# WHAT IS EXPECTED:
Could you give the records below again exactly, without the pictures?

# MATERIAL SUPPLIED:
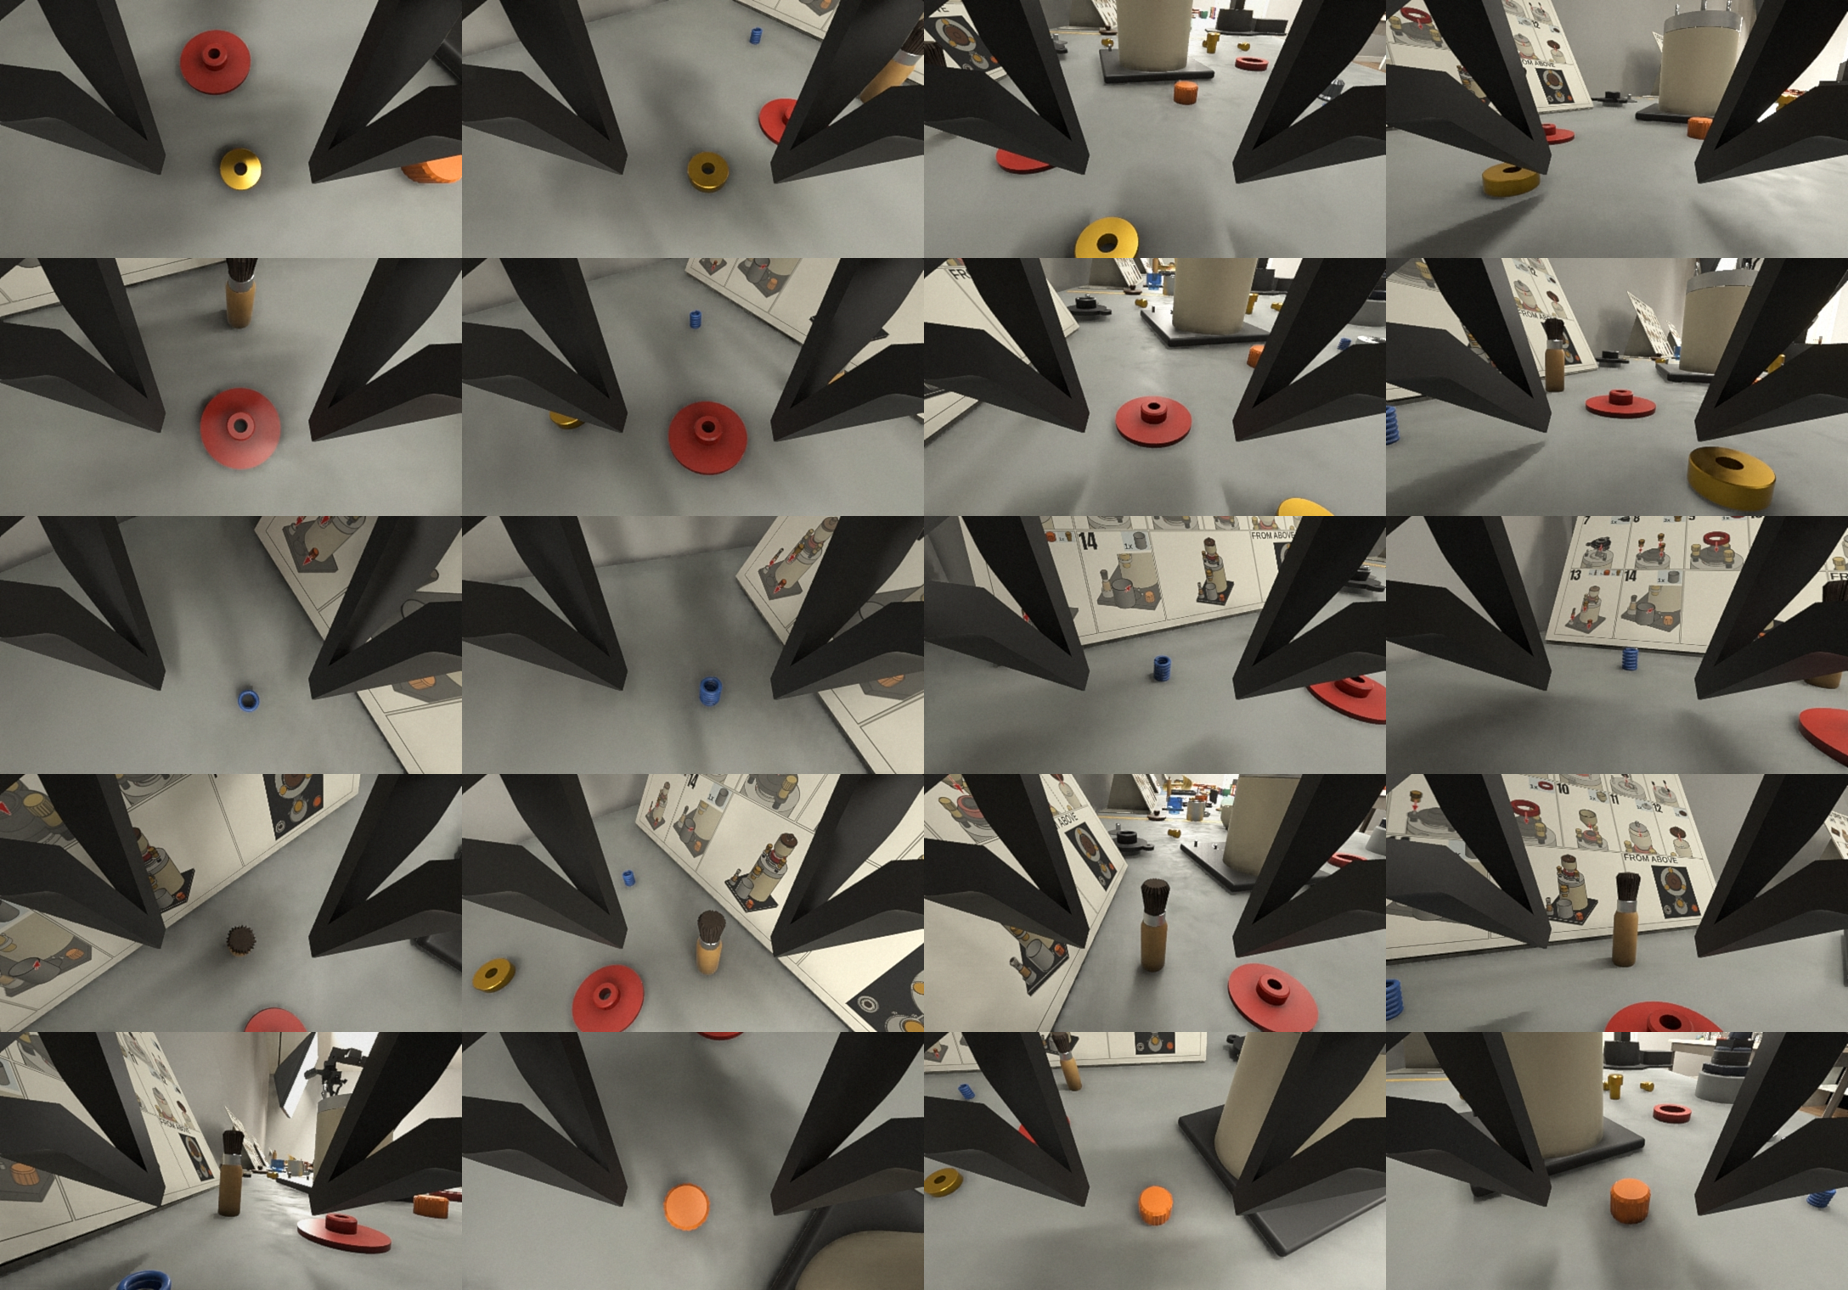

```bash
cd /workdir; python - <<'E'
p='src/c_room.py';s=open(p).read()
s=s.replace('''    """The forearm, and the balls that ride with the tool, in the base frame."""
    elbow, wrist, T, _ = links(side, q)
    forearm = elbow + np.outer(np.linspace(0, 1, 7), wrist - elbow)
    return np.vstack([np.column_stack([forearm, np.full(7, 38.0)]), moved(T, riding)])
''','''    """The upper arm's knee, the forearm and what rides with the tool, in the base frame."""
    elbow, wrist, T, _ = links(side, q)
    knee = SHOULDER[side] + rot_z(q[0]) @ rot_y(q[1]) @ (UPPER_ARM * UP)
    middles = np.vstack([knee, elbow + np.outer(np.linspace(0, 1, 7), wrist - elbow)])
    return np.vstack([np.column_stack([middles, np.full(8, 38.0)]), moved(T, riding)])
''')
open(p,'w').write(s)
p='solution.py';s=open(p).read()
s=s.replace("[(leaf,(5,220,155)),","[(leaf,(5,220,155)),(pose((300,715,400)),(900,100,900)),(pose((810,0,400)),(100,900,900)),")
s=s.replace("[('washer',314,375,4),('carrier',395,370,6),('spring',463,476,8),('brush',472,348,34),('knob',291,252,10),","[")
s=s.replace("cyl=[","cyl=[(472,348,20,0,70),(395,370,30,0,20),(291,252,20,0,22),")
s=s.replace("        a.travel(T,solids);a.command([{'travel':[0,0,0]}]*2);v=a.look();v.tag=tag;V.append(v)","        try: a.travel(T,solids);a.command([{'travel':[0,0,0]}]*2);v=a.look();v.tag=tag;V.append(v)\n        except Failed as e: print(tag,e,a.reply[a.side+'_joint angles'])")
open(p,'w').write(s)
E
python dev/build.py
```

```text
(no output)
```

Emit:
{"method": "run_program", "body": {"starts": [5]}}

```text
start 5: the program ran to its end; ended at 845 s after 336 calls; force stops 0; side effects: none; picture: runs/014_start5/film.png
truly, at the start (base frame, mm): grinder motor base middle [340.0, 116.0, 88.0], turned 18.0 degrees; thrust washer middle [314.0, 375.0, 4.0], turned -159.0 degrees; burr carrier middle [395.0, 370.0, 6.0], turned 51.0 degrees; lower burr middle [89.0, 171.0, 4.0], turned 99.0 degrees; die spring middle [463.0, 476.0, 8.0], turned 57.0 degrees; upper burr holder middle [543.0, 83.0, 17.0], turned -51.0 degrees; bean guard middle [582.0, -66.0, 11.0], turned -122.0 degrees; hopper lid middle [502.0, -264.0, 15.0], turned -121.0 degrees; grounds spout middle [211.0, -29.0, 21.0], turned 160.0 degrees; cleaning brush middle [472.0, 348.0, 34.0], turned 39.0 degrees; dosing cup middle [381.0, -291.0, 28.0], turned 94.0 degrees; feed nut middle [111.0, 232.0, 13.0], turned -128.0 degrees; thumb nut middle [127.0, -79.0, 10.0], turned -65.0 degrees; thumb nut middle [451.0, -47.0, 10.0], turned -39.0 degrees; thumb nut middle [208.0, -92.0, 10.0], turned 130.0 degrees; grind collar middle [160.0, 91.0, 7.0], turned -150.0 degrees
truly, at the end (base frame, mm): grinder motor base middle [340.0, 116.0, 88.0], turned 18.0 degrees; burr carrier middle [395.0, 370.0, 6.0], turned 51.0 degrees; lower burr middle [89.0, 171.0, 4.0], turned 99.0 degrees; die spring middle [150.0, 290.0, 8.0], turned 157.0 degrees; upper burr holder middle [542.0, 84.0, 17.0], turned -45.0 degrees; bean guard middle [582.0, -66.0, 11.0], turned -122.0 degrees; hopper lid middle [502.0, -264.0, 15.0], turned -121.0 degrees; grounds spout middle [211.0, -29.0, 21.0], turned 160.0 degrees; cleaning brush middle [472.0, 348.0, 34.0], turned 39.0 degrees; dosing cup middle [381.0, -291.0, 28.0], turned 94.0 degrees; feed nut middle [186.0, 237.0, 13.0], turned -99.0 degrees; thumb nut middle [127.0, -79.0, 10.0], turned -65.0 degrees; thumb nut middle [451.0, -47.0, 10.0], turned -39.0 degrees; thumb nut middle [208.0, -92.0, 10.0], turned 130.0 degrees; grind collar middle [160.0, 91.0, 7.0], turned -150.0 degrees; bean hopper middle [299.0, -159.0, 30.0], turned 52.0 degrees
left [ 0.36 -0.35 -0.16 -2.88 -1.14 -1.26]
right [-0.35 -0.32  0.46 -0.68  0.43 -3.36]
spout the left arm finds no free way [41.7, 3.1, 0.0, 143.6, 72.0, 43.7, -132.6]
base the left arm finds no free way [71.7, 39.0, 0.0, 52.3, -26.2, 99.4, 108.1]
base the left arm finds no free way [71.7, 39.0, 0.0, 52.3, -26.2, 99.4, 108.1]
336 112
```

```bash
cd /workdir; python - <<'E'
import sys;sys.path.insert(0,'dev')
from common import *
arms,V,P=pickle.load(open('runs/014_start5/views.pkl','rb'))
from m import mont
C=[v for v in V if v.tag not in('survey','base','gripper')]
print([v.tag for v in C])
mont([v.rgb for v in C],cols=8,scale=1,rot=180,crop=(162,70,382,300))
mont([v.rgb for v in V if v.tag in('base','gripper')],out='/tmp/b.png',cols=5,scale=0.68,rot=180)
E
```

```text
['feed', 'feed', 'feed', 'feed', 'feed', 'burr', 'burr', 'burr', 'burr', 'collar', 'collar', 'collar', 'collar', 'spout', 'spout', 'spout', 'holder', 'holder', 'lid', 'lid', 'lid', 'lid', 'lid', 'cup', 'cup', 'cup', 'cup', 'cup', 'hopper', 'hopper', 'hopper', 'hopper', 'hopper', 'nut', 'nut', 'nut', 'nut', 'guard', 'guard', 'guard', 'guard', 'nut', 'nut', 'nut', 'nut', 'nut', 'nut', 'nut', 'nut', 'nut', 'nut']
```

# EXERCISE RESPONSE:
```bash
cd /workdir; python - <<'E'
p='src/c_room.py';s=open(p).read()
s=s.replace('''    """The forearm, and the balls that ride with the tool, in the base frame."""
    elbow, wrist, T, _ = links(side, q)
    forearm = elbow + np.outer(np.linspace(0, 1, 7), wrist - elbow)
    return np.vstack([np.column_stack([forearm, np.full(7, 38.0)]), moved(T, riding)])
''','''    """The upper arm's knee, the forearm and what rides with the tool, in the base frame."""
    elbow, wrist, T, _ = links(side, q)
    knee = SHOULDER[side] + rot_z(q[0]) @ rot_y(q[1]) @ (UPPER_ARM * UP)
    middles = np.vstack([knee, elbow + np.outer(np.linspace(0, 1, 7), wrist - elbow)])
    return np.vstack([np.column_stack([middles, np.full(8, 38.0)]), moved(T, riding)])
''')
open(p,'w').write(s)
p='solution.py';s=open(p).read()
s=s.replace("[(leaf,(5,220,155)),","[(leaf,(5,220,155)),(pose((300,715,400)),(900,100,900)),(pose((810,0,400)),(100,900,900)),")
s=s.replace("[('washer',314,375,4),('carrier',395,370,6),('spring',463,476,8),('brush',472,348,34),('knob',291,252,10),","[")
s=s.replace("cyl=[","cyl=[(472,348,20,0,70),(395,370,30,0,20),(291,252,20,0,22),")
s=s.replace("        a.travel(T,solids);a.command([{'travel':[0,0,0]}]*2);v=a.look();v.tag=tag;V.append(v)","        try: a.travel(T,solids);a.command([{'travel':[0,0,0]}]*2);v=a.look();v.tag=tag;V.append(v)\n        except Failed as e: print(tag,e,a.reply[a.side+'_joint angles'])")
open(p,'w').write(s)
E
python dev/build.py
```

```text
(no output)
```

Emit:
{"method": "run_program", "body": {"starts": [5]}}

```text
start 5: the program ran to its end; ended at 845 s after 336 calls; force stops 0; side effects: none; picture: runs/014_start5/film.png
truly, at the start (base frame, mm): grinder motor base middle [340.0, 116.0, 88.0], turned 18.0 degrees; thrust washer middle [314.0, 375.0, 4.0], turned -159.0 degrees; burr carrier middle [395.0, 370.0, 6.0], turned 51.0 degrees; lower burr middle [89.0, 171.0, 4.0], turned 99.0 degrees; die spring middle [463.0, 476.0, 8.0], turned 57.0 degrees; upper burr holder middle [543.0, 83.0, 17.0], turned -51.0 degrees; bean guard middle [582.0, -66.0, 11.0], turned -122.0 degrees; hopper lid middle [502.0, -264.0, 15.0], turned -121.0 degrees; grounds spout middle [211.0, -29.0, 21.0], turned 160.0 degrees; cleaning brush middle [472.0, 348.0, 34.0], turned 39.0 degrees; dosing cup middle [381.0, -291.0, 28.0], turned 94.0 degrees; feed nut middle [111.0, 232.0, 13.0], turned -128.0 degrees; thumb nut middle [127.0, -79.0, 10.0], turned -65.0 degrees; thumb nut middle [451.0, -47.0, 10.0], turned -39.0 degrees; thumb nut middle [208.0, -92.0, 10.0], turned 130.0 degrees; grind collar middle [160.0, 91.0, 7.0], turned -150.0 degrees
truly, at the end (base frame, mm): grinder motor base middle [340.0, 116.0, 88.0], turned 18.0 degrees; burr carrier middle [395.0, 370.0, 6.0], turned 51.0 degrees; lower burr middle [89.0, 171.0, 4.0], turned 99.0 degrees; die spring middle [150.0, 290.0, 8.0], turned 157.0 degrees; upper burr holder middle [542.0, 84.0, 17.0], turned -45.0 degrees; bean guard middle [582.0, -66.0, 11.0], turned -122.0 degrees; hopper lid middle [502.0, -264.0, 15.0], turned -121.0 degrees; grounds spout middle [211.0, -29.0, 21.0], turned 160.0 degrees; cleaning brush middle [472.0, 348.0, 34.0], turned 39.0 degrees; dosing cup middle [381.0, -291.0, 28.0], turned 94.0 degrees; feed nut middle [186.0, 237.0, 13.0], turned -99.0 degrees; thumb nut middle [127.0, -79.0, 10.0], turned -65.0 degrees; thumb nut middle [451.0, -47.0, 10.0], turned -39.0 degrees; thumb nut middle [208.0, -92.0, 10.0], turned 130.0 degrees; grind collar middle [160.0, 91.0, 7.0], turned -150.0 degrees; bean hopper middle [299.0, -159.0, 30.0], turned 52.0 degrees
left [ 0.36 -0.35 -0.16 -2.88 -1.14 -1.26]
right [-0.35 -0.32  0.46 -0.68  0.43 -3.36]
spout the left arm finds no free way [41.7, 3.1, 0.0, 143.6, 72.0, 43.7, -132.6]
base the left arm finds no free way [71.7, 39.0, 0.0, 52.3, -26.2, 99.4, 108.1]
base the left arm finds no free way [71.7, 39.0, 0.0, 52.3, -26.2, 99.4, 108.1]
336 112
```

```bash
cd /workdir; python - <<'E'
import sys;sys.path.insert(0,'dev')
from common import *
arms,V,P=pickle.load(open('runs/014_start5/views.pkl','rb'))
from m import mont
C=[v for v in V if v.tag not in('survey','base','gripper')]
print([v.tag for v in C])
mont([v.rgb for v in C],cols=8,scale=1,rot=180,crop=(162,70,382,300))
mont([v.rgb for v in V if v.tag in('base','gripper')],out='/tmp/b.png',cols=5,scale=0.68,rot=180)
E
```

```text
['feed', 'feed', 'feed', 'feed', 'feed', 'burr', 'burr', 'burr', 'burr', 'collar', 'collar', 'collar', 'collar', 'spout', 'spout', 'spout', 'holder', 'holder', 'lid', 'lid', 'lid', 'lid', 'lid', 'cup', 'cup', 'cup', 'cup', 'cup', 'hopper', 'hopper', 'hopper', 'hopper', 'hopper', 'nut', 'nut', 'nut', 'nut', 'guard', 'guard', 'guard', 'guard', 'nut', 'nut', 'nut', 'nut', 'nut', 'nut', 'nut', 'nut', 'nut', 'nut']
```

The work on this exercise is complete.